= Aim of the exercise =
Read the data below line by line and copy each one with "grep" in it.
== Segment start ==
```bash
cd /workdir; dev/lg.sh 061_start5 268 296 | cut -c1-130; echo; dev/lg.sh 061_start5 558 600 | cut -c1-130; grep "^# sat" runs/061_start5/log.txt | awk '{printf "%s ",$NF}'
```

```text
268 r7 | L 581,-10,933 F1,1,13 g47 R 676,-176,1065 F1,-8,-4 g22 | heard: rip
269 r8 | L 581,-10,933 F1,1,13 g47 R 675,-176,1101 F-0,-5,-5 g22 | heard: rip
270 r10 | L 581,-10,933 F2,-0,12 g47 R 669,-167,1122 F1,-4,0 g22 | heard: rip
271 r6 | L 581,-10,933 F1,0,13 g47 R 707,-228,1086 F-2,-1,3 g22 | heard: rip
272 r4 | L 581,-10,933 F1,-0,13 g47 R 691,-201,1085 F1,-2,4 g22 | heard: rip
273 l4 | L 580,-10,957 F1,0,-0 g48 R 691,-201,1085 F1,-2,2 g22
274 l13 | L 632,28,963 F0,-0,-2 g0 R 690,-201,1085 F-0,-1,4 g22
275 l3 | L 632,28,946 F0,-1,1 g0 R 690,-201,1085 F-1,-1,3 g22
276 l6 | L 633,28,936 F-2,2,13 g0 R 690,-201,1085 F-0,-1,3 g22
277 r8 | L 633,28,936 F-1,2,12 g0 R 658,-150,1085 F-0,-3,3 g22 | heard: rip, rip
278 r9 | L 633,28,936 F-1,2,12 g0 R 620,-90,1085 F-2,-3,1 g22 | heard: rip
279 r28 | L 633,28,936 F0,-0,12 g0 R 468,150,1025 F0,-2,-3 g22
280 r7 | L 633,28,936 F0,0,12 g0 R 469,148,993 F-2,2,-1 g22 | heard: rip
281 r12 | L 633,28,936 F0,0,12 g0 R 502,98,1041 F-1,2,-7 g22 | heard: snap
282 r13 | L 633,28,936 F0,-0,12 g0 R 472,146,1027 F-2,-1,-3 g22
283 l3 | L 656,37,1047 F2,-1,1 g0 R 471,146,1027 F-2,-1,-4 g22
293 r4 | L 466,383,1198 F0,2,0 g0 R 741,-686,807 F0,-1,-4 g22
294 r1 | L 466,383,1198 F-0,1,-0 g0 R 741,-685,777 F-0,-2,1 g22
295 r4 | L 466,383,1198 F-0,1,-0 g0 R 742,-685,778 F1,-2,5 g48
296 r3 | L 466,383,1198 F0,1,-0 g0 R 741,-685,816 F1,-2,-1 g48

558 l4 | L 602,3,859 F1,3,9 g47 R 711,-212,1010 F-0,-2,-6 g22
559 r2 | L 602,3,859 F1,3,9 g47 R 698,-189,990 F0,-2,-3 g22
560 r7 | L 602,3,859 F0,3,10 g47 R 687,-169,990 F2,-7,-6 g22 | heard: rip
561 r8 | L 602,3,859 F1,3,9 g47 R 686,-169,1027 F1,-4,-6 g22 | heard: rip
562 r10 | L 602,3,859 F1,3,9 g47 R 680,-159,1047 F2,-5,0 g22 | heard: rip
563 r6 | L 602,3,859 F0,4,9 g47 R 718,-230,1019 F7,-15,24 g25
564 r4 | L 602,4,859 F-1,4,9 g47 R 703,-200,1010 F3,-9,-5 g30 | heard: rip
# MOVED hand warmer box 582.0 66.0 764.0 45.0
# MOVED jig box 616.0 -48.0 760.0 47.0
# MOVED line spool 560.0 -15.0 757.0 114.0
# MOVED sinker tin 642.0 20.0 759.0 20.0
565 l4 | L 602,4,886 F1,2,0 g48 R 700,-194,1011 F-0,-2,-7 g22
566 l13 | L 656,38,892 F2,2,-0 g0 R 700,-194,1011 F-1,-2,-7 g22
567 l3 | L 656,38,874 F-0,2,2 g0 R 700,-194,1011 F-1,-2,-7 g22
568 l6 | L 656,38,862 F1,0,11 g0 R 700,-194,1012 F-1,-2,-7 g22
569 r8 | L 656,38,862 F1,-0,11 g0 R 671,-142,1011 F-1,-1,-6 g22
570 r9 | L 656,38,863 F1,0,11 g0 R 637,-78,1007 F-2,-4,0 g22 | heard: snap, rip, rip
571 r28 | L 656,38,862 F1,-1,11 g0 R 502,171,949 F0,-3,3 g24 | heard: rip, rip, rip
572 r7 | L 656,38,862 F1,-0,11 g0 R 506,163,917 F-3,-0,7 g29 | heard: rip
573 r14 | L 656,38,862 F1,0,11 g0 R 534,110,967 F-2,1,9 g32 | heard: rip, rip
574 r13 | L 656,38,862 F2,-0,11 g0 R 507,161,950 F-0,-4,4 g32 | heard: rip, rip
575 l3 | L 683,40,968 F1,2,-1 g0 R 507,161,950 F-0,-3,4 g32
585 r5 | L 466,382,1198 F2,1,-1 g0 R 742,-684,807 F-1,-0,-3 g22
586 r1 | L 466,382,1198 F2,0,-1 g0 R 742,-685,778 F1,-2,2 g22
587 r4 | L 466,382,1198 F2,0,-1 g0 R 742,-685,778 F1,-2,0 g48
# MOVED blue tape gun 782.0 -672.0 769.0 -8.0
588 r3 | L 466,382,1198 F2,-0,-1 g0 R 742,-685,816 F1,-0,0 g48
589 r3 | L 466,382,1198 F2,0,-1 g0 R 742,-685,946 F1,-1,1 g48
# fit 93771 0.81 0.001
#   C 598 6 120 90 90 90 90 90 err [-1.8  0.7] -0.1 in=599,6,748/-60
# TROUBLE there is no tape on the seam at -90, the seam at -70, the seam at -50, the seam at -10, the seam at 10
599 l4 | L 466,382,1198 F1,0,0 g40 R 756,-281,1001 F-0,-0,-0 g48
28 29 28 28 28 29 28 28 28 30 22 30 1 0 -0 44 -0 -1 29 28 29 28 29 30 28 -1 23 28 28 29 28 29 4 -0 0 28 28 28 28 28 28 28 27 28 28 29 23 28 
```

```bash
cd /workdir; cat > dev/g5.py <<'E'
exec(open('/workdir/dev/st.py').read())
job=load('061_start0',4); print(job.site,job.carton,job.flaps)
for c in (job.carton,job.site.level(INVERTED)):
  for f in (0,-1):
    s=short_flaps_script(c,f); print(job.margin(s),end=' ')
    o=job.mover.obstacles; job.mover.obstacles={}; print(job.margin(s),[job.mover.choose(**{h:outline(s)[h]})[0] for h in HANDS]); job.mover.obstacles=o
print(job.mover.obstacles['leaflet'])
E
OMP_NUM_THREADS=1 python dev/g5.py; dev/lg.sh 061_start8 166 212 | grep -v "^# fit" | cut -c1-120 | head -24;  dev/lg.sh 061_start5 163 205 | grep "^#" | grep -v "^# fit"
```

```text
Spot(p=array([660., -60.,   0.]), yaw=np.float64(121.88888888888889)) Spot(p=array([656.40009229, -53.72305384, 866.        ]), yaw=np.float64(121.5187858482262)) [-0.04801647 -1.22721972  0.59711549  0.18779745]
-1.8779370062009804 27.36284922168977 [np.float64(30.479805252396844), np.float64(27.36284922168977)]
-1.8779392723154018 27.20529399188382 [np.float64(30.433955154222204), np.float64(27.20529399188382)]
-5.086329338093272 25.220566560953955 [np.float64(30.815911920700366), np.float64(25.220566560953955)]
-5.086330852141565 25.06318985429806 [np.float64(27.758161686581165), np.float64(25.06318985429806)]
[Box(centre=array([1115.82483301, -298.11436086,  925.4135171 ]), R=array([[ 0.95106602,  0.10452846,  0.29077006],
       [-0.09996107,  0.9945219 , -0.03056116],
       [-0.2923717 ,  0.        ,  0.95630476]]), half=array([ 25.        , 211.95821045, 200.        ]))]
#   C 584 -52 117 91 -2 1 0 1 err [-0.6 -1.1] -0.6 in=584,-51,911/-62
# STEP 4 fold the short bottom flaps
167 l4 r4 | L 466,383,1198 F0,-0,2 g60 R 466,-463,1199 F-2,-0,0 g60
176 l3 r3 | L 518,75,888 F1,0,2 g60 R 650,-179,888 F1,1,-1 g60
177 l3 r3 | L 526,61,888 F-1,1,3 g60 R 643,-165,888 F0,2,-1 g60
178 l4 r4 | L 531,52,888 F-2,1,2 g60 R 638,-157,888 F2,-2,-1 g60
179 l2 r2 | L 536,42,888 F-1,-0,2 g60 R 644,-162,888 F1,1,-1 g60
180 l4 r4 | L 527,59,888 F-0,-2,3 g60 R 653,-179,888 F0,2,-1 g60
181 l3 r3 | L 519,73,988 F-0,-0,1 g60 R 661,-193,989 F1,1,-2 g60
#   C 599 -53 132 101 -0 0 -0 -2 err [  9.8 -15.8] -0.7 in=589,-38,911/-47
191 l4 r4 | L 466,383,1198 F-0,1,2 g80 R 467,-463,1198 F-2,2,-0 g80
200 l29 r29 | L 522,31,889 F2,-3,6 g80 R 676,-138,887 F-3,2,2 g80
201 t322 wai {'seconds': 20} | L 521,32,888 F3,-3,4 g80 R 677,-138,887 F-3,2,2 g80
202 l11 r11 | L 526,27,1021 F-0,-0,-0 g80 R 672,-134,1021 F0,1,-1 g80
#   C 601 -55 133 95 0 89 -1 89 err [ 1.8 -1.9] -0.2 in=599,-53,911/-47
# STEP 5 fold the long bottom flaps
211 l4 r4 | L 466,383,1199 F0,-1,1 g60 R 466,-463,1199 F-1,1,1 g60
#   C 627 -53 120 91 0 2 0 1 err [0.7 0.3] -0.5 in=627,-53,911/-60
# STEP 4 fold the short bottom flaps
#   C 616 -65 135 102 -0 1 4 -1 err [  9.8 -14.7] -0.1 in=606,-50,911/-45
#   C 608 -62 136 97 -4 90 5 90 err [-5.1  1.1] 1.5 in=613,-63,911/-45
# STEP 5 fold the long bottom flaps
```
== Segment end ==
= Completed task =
cd /workdir; dev/lg.sh 061_start5 268 296 | cut -c1-130; echo; dev/lg.sh 061_start5 558 600 | cut -c1-130; grep "^# sat" runs/061_start5/log.txt | awk '{printf "%s ",$NF}'
OMP_NUM_THREADS=1 python dev/g5.py; dev/lg.sh 061_start8 166 212 | grep -v "^# fit" | cut -c1-120 | head -24;  dev/lg.sh 061_start5 163 205 | grep "^#" | grep -v "^# fit"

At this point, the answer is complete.